Competence Classification of Cumulus and Granulosa Cell Transcriptome in Embryos Matched by Morphology and Female Age

Abstract

Objective: By focussing on differences in the mural granulosa cell (MGC) and cumulus cell (CC) transcriptomes from follicles resulting in competent (live birth) and non-competent (no pregnancy) oocytes the study aims on defining a competence classifier expression profile in the two cellular compartments.

Design: A case-control study.

Setting: University based facilities for clinical services and research.

Patients: MGC and CC samples from 60 women undergoing IVF treatment following the long GnRH-agonist protocol were collected. Samples from 16 oocytes where live birth was achieved and 16 age- and embryo morphology matched incompetent oocytes were included in the study.

Methods: MGC and CC were isolated immediately after oocyte retrieval. From the 16 competent and non-competent follicles, mRNA was extracted and expression profile generated on the Human Gene 1.0 ST Affymetrix array. Live birth prediction analysis using machine learning algorithms (support vector machines) with performance estimation by leave-one-out cross validation and independent validation on an external data set.

Results: We defined a signature of 30 genes expressed in CC predictive of live birth. This live birth prediction model had an accuracy of 81%, a sensitivity of 0.83, a specificity of 0.80, a positive predictive value of 0.77, and a negative predictive value of 0.86. Receiver operating characteristic analysis found an area under the curve of 0.86, significantly greater than random chance. When applied on 3 external data sets with the end-point outcome measure of blastocyst formation, the signature resulted in 62%, 75% and 88% accuracy, respectively. The genes in the classifier are primarily connected to apoptosis and involvement in formation of extracellular matrix. We were not able to define a robust MGC classifier signature that could classify live birth with accuracy above random chance level.

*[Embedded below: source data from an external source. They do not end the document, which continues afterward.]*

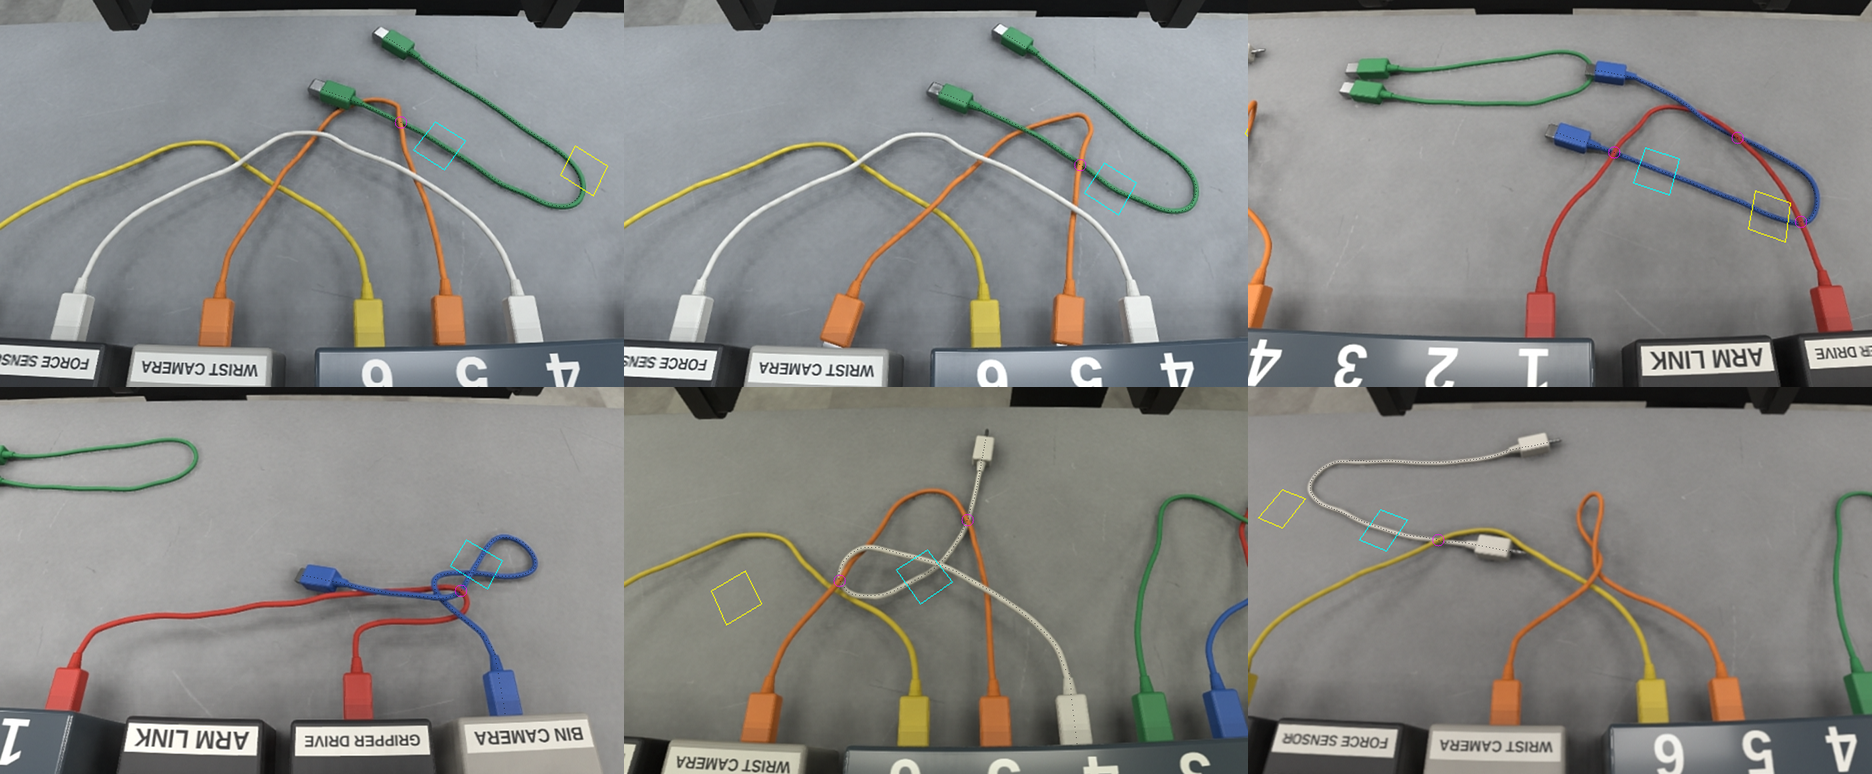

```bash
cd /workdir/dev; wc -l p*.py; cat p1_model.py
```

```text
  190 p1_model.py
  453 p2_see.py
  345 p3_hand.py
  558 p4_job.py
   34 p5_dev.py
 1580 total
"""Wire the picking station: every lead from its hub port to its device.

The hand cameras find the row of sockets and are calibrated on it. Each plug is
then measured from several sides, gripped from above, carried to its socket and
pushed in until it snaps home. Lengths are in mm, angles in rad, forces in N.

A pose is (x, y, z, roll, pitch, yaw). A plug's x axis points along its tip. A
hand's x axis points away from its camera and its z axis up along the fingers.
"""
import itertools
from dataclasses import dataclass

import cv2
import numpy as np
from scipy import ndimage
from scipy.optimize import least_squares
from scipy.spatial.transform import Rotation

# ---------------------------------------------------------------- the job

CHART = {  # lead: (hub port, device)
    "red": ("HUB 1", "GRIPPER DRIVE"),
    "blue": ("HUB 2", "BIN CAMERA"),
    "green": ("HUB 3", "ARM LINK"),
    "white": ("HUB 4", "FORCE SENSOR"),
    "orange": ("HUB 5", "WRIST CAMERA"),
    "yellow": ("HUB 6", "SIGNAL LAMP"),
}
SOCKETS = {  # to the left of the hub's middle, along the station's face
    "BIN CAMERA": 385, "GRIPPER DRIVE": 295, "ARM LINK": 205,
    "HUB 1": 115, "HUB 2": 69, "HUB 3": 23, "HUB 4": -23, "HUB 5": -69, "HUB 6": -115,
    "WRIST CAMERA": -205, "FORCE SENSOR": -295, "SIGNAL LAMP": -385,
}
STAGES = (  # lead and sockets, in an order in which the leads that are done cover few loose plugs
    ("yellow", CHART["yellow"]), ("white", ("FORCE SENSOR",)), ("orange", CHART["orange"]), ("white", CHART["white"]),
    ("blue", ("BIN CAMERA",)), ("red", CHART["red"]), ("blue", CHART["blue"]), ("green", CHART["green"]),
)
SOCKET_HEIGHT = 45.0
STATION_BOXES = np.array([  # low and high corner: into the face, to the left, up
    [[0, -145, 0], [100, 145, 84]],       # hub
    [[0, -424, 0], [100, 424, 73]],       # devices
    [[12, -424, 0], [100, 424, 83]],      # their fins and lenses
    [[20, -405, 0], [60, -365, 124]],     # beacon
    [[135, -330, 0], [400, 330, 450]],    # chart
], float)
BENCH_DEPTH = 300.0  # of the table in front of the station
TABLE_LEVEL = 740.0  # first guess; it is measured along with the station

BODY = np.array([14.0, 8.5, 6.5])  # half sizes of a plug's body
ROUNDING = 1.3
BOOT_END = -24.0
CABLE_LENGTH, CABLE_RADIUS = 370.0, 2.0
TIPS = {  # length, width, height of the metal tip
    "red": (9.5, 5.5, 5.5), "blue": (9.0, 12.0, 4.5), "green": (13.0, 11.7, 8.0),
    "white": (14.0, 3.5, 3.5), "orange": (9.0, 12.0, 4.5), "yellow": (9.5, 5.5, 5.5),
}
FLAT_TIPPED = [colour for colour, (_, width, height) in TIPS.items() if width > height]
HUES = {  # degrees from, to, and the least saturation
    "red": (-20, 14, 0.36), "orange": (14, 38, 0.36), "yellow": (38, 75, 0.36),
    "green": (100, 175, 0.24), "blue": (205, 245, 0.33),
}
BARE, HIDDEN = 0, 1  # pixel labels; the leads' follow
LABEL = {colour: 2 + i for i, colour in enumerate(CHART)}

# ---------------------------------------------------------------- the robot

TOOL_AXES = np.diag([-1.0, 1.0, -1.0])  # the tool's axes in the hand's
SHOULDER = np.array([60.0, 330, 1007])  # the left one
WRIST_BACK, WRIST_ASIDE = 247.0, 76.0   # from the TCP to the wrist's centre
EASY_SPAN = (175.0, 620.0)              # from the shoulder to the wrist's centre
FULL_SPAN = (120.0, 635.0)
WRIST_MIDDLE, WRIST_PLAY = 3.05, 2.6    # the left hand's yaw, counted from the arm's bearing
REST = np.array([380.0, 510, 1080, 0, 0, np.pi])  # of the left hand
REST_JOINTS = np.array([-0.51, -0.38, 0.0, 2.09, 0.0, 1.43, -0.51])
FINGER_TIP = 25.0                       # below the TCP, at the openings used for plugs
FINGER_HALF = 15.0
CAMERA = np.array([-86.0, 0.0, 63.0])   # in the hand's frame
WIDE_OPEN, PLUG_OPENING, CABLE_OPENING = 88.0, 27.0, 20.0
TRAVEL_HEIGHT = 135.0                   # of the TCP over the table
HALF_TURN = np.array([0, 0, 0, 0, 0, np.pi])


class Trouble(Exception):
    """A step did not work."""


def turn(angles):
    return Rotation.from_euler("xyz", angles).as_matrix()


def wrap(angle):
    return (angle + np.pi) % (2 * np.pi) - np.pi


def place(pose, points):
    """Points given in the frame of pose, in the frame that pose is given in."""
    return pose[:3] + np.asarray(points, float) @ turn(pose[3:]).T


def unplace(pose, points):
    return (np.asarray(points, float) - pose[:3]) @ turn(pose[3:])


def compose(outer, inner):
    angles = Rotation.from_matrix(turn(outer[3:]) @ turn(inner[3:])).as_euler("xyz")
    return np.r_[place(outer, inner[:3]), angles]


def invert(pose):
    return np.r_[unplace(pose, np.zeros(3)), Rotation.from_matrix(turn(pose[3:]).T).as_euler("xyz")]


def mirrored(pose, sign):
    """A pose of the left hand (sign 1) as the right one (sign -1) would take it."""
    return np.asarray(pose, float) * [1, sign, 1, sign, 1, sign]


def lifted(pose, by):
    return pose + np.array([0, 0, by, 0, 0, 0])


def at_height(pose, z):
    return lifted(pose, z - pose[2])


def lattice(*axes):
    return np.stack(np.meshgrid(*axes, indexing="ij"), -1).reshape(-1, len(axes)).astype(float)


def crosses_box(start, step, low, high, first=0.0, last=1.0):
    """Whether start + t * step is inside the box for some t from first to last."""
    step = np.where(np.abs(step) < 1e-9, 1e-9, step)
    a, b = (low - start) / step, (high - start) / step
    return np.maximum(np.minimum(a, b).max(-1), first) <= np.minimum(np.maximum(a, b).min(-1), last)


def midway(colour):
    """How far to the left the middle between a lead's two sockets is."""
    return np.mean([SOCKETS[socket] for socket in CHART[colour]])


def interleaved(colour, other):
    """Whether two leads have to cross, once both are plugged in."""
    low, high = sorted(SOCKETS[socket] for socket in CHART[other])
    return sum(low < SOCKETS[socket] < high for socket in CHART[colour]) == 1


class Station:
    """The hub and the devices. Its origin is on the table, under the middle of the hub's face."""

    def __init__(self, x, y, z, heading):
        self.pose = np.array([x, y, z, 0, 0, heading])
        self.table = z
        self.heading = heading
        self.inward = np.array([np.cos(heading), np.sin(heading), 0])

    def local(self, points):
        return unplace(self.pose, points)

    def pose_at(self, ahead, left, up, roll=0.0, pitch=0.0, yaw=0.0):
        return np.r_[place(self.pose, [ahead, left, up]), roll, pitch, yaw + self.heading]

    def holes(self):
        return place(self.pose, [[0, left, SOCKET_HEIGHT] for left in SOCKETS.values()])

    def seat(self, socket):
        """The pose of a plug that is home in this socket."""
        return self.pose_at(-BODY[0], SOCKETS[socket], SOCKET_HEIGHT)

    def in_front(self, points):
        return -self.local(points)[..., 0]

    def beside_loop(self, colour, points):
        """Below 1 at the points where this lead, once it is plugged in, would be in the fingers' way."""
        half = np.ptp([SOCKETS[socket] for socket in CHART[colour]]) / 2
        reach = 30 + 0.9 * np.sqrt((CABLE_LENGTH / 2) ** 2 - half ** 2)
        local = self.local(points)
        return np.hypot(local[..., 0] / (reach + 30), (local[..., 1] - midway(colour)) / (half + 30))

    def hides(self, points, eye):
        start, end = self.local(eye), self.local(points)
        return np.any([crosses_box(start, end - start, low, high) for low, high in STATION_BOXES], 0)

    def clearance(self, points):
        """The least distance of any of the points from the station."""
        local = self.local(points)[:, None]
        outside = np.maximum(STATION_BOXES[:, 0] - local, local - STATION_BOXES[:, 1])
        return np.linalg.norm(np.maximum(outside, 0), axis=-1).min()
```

Conclusion: We have developed a cumulus cell classifier, which showed a promising performance on external data. This suggests that the gene signature at least partly include genes that relates to competence in the developing blastocyst.

Fig 1. ROC curve of the training set.

Receiver operating characteristic (ROC) curve for the binary classifier built to distinguish between live birth (LB) and no pregnancy (NP). The curve shows the true positive rate versus false positive rate, i.e. the tradeoff between sensitivity and specificity. The area under the curve (AUC), which captures the ability of the classifier to correctly group the patients with follicular adenoma and those with follicular carcinoma, is equal to 0.86. A perfect classifier will have an AUC of 1.0, whereas an AUC value of 0.5 indicates that the classification is random.

Fig 2. Predictive probability of cumulus training set samples and validation set samples.

The predictive probability of the 30-gene signature is shown for the training set and after translation to the validation data set, part 1, 2 and 3, respectively. Each dot represents a sample and the color indicates the true (blinded) class. If a sample has a predictive value above 0.5 (p(LB) > 0.5), it is classified as predictive of leading to Live birth (LB) in the training set or reaching blastocyst (B) stage in the validation sub sets, validation-part1, validation-part2 and validation-part3, respectively. Samples with p(LB) below 0.5 are classified as predictive of no pregnancy (NP) in the training set and embryos of poor quality (EP) in the validation set. Samples which received an erroneously prediction according to their true class are indicated with a black circle and sample name.

Fig 3. Predicted activation states.

Ingenuity downstream effect analysis to predict the effect of directional gene expression resulted in two biological functions with significant activation z-scores indicative of predicted activation of apoptosis and decreased activity of cell migration. The mechanistic network of the implicated genes is shown along with the predicted relationship indicated by the color of the edges.

Fig 4. Mechanistic network.

Mechanistic network based on the 30 probe set signature used to predict live birth in cumulus cells. (A) Top predicted functions represented by the network are Cellular Movement, Nervous System Development and Function, Cellular Growth and Proliferation. (B). Top predicted functions represented by the network are Cell Death and Survival, Cell-To-Cell Signaling and Interaction, Hematological System Development and Function.